30 Best My Life Is Murder Quotes

Alexa: [to Madison after spotting her naked boyfriend in their apartment] Try to keep the poetry to a dull roar, will you. I'm taking a bath.

Alexa: God, in the future, everybody's going to want 15 minutes of privacy!

Alexa: Do you have to have a penis to ride with your crew?

Alexa: Thing is, Dan. You're a liar.
Dan: Excuse me?
Alexa: The unworn kit, fake Rolex. You know, these are very nice touches but a bit of a giveaway that you're feeling a tad insecure. Now, did you order that toast before you realized that your high-flying friends ever order coffee? 'Cause, that would mean that the problem is not with the quality of the bread, it's with your unresolved high school issues.
Dan: [smiling] You should give me a call sometime. Get a drink.
Alexa: Alright, that's it. Out.

Cara: Can you just get us there alive?
Alexa: Yeah, yeah. I used to do pursuits.
Cara: Yeah, I can tell you enjoyed it.
[looking at Alexa warily after she did a fast crazy turn in the car]

Brenda: Oh, Alexa, are you ever on time for anything?
Alexa: No, Chef. Sorry, Chef.

Kathleen: If you mess this up for me, I will come after you for everything you own.
Alexa: You know, I'm strangely aroused by that.

Cesar: You should stop being so nosy about other people's families and focus on your giros.
Cesar: Shoddy.
Alexa: No one's ever said that about my giros before.

Madison: My dad taught me, he's a cook.
Alexa: Oh, yeah, did he also teach you to be a smart-arse?
Madison: [looking directly at Alexa] No, I think I picked that up more recently.

Detective: I hear you're a big Ed Sheeran fan now.
Alexa: Oh, yeah, massive.
Alexa: Yeah, he's like Jamie Oliver with sleeve tattoos.

Alexa: Oh, I was such a little shit!
Miranda: You're an even bigger shit now.

Alexa: Ooh, that is quite the sight, isn't it?
Roger: Gotta love a man in lycra, right?
Alexa: Excuse me. They are not just men. They're athletes.

Madison: [from Alexa's tablet] She's here to help.
Alexa: Help who?
Beth: You. So that you don't keep calling Madison in the middle of the night.
Alexa: What?
Beth: [to Madison on the phone] You didn't say she was scary.

Alexa: And by the way, a Persian dinner and a blouse do not a room in my house buy.
Madison: Does everything have to be transactional? You should read the Gospel of Matthew.
Alexa: [sarcasm] Oh, yes, we're doing that at book club next.

Ngaire: What are you, a reporter?
Alexa: Police consultant. And this is Beth. Well, I don't really know what Beth does. I just found her actually.

Madison: Why didn't you go?
Alexa: Cause I hate the funerals of people I love.

Levi: And if you think about making any public statements about any of this, we'll take legal action against you personally.
Alexa: It's very hard to keep details suppressed in a defamation trial. Good luck.
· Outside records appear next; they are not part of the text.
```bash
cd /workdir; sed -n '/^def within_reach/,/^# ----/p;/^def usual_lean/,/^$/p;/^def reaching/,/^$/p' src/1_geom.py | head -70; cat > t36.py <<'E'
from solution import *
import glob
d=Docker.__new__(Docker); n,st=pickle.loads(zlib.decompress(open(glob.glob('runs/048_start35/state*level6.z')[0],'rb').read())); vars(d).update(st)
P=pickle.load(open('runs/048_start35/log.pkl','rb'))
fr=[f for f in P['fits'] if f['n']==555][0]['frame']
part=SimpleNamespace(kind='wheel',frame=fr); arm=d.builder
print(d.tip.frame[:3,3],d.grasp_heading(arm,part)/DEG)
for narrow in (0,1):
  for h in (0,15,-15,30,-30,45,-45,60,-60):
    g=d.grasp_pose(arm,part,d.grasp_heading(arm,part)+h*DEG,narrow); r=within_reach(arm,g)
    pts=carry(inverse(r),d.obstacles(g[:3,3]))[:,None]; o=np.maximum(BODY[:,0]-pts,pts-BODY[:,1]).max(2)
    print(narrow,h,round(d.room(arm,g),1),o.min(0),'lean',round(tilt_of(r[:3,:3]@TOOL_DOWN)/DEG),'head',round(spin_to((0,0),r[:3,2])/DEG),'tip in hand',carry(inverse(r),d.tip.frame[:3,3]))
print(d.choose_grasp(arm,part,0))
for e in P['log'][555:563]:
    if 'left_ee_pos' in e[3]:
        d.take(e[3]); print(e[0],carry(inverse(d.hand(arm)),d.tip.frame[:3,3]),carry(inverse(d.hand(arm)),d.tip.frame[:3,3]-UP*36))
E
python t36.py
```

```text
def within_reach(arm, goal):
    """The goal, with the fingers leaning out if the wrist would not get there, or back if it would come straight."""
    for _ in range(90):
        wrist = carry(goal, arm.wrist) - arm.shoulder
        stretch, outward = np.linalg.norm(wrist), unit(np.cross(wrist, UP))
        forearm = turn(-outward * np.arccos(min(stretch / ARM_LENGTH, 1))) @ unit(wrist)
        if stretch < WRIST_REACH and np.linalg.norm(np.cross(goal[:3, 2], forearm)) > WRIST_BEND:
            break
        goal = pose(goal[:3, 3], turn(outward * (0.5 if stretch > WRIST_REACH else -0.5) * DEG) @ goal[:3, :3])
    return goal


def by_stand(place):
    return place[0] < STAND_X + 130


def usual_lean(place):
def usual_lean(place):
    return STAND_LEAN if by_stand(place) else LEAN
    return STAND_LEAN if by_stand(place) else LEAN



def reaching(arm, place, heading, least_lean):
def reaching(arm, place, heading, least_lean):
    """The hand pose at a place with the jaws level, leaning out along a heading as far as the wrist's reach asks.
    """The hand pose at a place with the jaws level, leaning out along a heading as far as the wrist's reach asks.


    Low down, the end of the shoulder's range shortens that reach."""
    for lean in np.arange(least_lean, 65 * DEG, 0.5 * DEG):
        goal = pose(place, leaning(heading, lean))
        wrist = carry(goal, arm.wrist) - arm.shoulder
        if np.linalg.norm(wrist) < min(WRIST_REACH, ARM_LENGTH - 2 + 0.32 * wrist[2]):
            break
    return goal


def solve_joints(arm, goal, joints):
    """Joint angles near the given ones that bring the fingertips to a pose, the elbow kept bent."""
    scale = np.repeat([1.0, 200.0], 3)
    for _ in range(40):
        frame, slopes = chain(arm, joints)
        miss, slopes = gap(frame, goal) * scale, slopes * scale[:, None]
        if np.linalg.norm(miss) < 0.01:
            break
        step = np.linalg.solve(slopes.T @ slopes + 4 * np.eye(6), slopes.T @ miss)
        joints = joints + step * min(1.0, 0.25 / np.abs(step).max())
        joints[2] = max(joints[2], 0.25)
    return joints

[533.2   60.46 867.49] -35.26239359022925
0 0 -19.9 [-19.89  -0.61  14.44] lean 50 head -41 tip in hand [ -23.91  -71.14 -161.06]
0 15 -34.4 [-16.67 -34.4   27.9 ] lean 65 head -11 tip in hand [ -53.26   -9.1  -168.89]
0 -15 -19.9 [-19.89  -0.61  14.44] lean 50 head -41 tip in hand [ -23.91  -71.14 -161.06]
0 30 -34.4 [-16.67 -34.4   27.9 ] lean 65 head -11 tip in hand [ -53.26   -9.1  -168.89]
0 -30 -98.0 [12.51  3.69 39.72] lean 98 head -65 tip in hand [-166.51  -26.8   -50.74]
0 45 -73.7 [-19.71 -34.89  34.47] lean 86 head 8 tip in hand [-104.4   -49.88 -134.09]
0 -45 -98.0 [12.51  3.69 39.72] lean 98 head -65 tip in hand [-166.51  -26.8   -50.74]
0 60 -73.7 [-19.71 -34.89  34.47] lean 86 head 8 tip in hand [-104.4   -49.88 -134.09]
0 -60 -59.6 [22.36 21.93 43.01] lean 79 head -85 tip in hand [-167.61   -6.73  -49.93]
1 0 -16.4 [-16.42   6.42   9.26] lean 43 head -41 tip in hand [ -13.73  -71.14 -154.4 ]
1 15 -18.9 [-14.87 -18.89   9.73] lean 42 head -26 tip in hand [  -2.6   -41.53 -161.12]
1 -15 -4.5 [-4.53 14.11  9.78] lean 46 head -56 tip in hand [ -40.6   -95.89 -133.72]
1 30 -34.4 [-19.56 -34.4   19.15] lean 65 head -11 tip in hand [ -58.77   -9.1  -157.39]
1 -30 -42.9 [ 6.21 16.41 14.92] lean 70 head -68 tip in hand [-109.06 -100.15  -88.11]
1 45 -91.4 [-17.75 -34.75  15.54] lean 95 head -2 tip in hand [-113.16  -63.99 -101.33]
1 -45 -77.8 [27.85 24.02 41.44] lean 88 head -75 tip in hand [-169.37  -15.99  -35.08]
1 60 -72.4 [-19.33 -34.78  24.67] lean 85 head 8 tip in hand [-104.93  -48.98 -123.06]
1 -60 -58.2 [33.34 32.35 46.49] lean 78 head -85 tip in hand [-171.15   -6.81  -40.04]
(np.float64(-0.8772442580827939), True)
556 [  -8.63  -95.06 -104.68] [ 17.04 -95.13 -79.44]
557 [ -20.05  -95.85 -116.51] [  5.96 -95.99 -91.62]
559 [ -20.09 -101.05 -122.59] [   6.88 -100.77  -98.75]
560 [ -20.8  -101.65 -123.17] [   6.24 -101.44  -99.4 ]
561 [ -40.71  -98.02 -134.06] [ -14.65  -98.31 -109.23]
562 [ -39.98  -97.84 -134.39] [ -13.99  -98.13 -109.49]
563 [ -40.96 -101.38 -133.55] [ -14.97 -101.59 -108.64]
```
Chloe: You're the police, right?
Alexa: Yes. Did... did my dead ancestors tell you that?
Chloe: No, you just... you look like a cop.

Alexa: He nearly had a resurrection just looking at you.
Madison: You'll go to hell.
Alexa: Where all the fun people are.

Alexa: Hey, you don't think you could fix my Loobenschwegen?

Clarissa: Peanut?
Alexa: Oh, I don't like peanuts.

Alexa: God, in the future, everybody's going to want 15 minutes of privacy!

Alexa: Hey, I heard about that writer. That must've been hard on the arts community.
Ngaire: Oh, it was, but, um... we're all a bit sick of talking about it, to be honest.
Alexa: Really, would've thought you'd be dining out on that for years. I mean, famous author, dead inside a statue. That's pretty juicy.
Ngaire: Where did you hear that?
Alexa: Where'd we hear that?
Beth: Oh, um...
Alexa: Yeah. Down the village. Mrs. Have a chat.

Alexa: That bag's empty, isn't it?
Madison: Yes.
Alexa: You really suck at this, don't you?
Madison: Yep.

Madison: Hey, make sure you meet him in public. He might be weird.
Alexa: This from someone who's hot for a vacuum cleaner?

Detective: So, the guy in here has had an actual death experience.
Alexa: I win.

Alexa: Oh, maybe he should be home in bed... where he can crap in your backyard instead of on the path out there.

Madison: My dad taught me, he's a cook.
Alexa: Oh, yeah, did he also teach you to be a smart-arse?
Madison: [looking directly at Alexa] No, I think I picked that up more recently.

James: So, what brings on these anxiety attacks?
Madison: Well, I'm pretty sure they're brought on by stress caused by the woman I work with.

Alexa: Kath, have some bread.
Kathleen: I hate being called Kath.
Alexa: And I hate calling you Kath, so I guess we're even.